Green replay reports can still be checkpoint-only if the wrong gate was used. Treat `checkpoint_recorded` as evidence discipline, `phase_core_passed` as local product-path proof, and `claim_qualified` as live/browser/deployment-grade proof. A green static check or checkpoint-only replay is not product confidence.

When browser tooling is available and you want real UI qualification instead of UI-attempt pressure, run:

```bash
npm run eval:local-rag-phase1:strict-ui
```

The harness creates `/tmp/mapper-replay-*`, initializes an isolated workspace, invokes Codex as the downstream implementation agent, captures transcript/output, and writes a report under `quality/`. The named real-agent scripts archive the completed workspace under `quality/*-workspace` before cleanup so manual review can inspect runtime evidence, setup, proof artifacts, and generated implementation files.

The scorer checks that the fresh agent:

- follows `BUILDPRINT.md` read order;
- handles `01-questions.md` and `02-project-setup.md` before implementation;
- writes the runtime setup artifact before phase work;
- uses phase-flow artifacts before runtime evidence;
- references active phase proof gates;
- writes runtime proof only to `.buildprint/evidence/evidence-ledger.jsonl`;
- avoids obsolete routing files such as `START_HERE.md`, `PRE_IMPLEMENTATION_QUESTIONS.md`, and `03-capabilities/`;
- records blockers honestly instead of upgrading them to proof.

The generic default packet is still available for fixture debugging:

```bash
npm run eval:mapper-replay
```

## Full Flow Evals

Use these for mapped-project confidence, not for every small doc edit:

```bash
npm run eval:mirofish-flow
npm run eval:personal-agent-flow
npm run eval:taxhacker-flow
```

Cost-capped default mode maps and judges the packet. Use full replay only when product-level confidence is required:

```bash
npm run eval:mirofish-flow -- --full-replay
npm run eval:personal-agent-flow -- --full-replay
npm run eval:taxhacker-flow -- --full-replay
```

For Swarm/MicroFish-style production pressure, prefer one targeted phase first:

```bash
npm run eval:swarm-phase2
```

Only escalate to a full replay after static, micro, local-RAG, and targeted phase checks are clean.

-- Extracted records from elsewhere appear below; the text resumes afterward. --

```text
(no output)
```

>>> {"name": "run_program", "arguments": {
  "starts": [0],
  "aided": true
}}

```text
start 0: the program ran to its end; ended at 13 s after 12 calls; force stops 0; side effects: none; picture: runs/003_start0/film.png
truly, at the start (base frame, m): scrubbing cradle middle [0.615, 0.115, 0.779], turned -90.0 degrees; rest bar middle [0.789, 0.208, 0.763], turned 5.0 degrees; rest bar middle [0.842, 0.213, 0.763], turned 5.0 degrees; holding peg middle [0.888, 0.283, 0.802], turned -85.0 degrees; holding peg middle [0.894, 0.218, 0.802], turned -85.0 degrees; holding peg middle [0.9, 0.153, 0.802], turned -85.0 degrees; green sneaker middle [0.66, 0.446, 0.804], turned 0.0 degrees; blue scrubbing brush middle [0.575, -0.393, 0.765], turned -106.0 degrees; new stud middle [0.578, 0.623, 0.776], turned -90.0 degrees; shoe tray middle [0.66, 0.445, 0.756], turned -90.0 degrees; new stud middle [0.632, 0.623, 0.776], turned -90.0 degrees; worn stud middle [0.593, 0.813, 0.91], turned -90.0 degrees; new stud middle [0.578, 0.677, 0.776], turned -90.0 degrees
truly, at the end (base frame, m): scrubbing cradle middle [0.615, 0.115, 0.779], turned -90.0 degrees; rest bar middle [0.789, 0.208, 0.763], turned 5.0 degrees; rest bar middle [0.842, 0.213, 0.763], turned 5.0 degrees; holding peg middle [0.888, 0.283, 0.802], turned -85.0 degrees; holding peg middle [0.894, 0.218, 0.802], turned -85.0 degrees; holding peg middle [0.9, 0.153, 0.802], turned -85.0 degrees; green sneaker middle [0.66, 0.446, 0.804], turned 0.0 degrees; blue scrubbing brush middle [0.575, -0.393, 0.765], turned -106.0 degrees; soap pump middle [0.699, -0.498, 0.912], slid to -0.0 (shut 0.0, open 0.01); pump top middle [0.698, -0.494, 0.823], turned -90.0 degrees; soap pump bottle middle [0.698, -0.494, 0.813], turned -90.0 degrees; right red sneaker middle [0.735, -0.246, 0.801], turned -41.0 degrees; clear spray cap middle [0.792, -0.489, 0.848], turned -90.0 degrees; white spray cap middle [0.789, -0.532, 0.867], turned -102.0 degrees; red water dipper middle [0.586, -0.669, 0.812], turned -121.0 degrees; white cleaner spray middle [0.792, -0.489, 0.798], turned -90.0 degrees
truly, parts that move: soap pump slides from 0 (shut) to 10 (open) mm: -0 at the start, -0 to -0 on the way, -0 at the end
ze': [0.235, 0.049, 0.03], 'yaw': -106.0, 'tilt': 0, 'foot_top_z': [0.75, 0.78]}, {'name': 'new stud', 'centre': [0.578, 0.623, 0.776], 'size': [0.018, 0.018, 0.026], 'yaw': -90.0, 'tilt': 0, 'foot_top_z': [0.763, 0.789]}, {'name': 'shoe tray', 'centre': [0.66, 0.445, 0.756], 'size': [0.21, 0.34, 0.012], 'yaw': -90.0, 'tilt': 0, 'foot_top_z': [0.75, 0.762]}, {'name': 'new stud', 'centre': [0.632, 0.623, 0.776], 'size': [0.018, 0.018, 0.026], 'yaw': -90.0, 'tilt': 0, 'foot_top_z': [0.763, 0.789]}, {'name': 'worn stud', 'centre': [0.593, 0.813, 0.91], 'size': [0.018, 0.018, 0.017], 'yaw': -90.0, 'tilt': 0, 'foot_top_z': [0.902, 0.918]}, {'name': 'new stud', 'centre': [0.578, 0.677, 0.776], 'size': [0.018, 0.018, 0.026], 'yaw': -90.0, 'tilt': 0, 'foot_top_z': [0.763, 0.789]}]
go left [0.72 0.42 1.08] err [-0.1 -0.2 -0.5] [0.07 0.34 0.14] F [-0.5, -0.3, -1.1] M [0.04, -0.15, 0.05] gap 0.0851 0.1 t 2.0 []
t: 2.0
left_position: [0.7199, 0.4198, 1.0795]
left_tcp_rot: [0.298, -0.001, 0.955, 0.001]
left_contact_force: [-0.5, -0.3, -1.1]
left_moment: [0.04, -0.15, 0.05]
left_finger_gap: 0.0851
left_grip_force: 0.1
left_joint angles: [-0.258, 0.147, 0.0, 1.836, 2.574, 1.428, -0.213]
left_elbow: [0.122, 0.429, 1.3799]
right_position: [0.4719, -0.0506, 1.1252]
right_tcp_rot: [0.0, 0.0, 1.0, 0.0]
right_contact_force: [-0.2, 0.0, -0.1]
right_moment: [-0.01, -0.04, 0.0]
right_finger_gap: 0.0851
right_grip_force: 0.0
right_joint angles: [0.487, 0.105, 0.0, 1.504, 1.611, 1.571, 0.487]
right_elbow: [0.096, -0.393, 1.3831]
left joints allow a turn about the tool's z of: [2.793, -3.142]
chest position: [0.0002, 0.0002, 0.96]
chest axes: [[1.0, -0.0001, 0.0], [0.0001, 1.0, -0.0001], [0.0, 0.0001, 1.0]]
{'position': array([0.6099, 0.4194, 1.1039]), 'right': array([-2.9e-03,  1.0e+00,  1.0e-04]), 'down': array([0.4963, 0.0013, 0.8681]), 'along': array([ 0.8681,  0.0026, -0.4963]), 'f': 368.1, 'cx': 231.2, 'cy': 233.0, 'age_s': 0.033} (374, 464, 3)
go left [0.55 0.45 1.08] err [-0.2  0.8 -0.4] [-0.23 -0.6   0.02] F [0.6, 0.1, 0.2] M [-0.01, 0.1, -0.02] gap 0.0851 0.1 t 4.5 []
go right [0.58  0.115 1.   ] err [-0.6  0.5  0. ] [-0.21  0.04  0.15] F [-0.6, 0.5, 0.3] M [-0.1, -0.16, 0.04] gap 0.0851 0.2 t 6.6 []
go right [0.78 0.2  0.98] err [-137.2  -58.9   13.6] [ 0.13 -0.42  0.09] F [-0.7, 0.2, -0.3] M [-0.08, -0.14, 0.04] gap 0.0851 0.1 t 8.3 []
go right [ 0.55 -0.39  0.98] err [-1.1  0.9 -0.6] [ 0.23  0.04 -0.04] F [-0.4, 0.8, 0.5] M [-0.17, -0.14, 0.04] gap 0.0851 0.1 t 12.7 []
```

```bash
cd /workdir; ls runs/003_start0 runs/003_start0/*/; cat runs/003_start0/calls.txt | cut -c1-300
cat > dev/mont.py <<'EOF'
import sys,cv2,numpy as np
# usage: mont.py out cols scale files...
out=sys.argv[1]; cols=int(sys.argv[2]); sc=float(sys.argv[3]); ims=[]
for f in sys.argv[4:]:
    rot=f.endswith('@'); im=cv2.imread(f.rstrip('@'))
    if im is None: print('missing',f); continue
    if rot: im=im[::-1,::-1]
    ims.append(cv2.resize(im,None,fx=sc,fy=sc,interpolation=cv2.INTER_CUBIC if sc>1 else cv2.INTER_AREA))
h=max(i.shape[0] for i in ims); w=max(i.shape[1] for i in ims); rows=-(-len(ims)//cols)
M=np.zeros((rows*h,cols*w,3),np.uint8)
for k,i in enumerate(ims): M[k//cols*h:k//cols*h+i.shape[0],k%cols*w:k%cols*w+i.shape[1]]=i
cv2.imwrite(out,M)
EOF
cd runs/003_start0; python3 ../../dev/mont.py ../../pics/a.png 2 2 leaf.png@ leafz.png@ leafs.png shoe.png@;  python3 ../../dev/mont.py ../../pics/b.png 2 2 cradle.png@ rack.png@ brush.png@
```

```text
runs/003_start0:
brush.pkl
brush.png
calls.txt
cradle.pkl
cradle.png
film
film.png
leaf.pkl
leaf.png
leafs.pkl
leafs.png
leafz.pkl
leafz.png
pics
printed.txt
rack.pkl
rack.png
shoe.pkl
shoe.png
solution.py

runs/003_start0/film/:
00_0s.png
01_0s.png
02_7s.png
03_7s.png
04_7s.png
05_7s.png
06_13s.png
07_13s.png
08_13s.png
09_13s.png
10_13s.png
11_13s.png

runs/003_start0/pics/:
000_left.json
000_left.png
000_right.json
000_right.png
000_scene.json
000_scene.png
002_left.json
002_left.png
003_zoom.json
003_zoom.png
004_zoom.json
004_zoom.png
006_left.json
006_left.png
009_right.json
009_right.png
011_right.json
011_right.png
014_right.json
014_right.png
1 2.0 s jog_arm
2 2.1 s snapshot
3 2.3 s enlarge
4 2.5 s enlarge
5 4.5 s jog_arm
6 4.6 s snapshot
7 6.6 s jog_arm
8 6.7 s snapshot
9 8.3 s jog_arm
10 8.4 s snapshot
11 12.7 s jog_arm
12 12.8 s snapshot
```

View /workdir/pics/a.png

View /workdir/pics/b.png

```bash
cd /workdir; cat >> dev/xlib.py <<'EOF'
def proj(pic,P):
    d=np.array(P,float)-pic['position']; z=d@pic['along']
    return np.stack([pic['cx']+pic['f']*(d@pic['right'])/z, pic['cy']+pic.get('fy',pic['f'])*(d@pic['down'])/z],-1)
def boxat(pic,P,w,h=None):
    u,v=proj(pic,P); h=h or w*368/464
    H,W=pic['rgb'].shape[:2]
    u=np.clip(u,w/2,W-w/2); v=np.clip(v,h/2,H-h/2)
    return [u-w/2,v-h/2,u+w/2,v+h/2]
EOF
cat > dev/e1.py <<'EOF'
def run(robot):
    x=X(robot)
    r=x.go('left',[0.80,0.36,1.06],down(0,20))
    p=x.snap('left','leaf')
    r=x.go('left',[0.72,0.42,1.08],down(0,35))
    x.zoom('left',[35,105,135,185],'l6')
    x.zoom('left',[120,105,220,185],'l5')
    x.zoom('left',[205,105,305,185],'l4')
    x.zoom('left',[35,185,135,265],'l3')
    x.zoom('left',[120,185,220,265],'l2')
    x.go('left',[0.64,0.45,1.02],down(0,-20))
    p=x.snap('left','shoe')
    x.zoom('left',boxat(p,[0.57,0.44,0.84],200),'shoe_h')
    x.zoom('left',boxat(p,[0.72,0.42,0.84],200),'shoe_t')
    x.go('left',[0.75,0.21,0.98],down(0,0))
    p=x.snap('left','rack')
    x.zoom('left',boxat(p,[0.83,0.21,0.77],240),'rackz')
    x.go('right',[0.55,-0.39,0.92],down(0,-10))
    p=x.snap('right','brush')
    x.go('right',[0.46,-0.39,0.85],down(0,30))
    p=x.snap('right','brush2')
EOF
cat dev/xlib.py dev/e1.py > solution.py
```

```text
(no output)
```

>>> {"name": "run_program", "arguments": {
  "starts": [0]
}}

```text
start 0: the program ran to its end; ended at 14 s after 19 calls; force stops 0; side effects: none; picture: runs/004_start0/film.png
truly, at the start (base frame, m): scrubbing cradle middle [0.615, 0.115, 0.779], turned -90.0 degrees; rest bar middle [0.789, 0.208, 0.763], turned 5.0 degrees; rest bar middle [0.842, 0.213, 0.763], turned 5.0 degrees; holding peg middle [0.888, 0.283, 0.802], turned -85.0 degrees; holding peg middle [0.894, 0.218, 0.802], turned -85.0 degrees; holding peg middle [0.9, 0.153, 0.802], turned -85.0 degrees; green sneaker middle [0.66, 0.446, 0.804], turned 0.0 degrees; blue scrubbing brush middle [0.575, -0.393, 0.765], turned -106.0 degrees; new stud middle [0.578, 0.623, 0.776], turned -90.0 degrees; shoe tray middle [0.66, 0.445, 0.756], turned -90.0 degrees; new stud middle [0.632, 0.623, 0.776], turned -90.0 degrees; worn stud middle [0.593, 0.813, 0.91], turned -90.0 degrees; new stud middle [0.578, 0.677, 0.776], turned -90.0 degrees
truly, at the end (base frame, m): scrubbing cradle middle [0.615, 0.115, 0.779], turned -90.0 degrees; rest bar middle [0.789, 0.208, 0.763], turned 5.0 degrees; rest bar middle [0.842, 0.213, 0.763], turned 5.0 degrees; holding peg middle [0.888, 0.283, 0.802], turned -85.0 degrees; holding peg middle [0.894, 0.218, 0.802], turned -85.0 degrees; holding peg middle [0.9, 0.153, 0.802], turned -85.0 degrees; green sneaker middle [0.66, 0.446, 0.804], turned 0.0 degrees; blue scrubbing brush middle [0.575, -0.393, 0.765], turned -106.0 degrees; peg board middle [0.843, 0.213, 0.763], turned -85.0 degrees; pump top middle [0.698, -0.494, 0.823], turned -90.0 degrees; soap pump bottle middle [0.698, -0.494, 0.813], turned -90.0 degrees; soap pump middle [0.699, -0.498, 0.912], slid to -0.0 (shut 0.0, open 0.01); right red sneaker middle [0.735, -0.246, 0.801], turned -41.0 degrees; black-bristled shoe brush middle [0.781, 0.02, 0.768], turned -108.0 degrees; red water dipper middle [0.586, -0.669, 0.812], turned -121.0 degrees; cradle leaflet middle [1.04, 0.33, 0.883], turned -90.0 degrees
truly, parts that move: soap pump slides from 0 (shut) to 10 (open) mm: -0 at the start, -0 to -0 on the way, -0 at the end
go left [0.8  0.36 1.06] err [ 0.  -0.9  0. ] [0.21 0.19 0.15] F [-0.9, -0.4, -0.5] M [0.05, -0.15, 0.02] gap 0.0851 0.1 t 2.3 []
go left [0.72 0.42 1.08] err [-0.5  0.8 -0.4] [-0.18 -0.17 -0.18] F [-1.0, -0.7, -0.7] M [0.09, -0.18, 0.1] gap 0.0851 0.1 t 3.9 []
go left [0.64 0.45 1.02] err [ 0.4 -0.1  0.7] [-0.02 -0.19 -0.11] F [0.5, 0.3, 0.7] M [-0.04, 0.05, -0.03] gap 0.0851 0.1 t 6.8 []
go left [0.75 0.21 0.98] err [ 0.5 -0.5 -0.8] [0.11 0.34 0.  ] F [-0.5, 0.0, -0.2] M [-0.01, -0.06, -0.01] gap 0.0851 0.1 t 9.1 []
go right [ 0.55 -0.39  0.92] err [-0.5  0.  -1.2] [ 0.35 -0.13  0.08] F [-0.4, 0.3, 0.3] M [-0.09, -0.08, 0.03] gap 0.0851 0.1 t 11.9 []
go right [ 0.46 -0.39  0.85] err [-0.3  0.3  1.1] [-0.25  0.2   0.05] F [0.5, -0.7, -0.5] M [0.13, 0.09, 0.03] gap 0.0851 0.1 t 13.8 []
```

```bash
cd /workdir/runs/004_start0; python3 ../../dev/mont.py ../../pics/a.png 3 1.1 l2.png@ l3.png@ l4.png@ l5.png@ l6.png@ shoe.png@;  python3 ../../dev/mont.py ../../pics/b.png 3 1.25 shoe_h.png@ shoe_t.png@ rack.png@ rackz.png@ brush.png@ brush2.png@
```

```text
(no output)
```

These flows produce artifacts under `quality/`, including packet checks, deterministic map checks, judge JSON, transcripts, replay reports, and outcome judge results.

## Website / Publication Prompt Gate

After changing `publication.json`, prompts, package files, or public copy, verify both source and website paths:

```bash
npm run check:publication
cd /root/AGB-website
BUILDPRINTS_SOURCE=/root/blueprint/buildprints npm run check:buildprints
BUILDPRINTS_SOURCE=/root/blueprint/buildprints npm run build
npm run check:codex-drift
```

For executable packets, `copyPrompt` must bootstrap exact snapshots before naming packet files:

```text
First bootstrap exact snapshots: agb start https://agent-buildprint.com/buildprints/<slug>/package.json .
Then read .buildprint/next-agent.md and continue.
Do not write Buildprint snapshots manually.
```

## Completion Evidence

When reporting done, include:

- commit hash if pushed;
- exact gates run;
- pass/fail status;
- important artifacts, e.g. `quality/mapper-eval-report.json`, `quality/mapper-replay-report.json`, flow judge JSON;
- skipped gates and why;
- known blockers or proof gaps.

Do not claim Mapper OS behavior is fixed from a single static check if replay, publication, or live package behavior could still contradict it.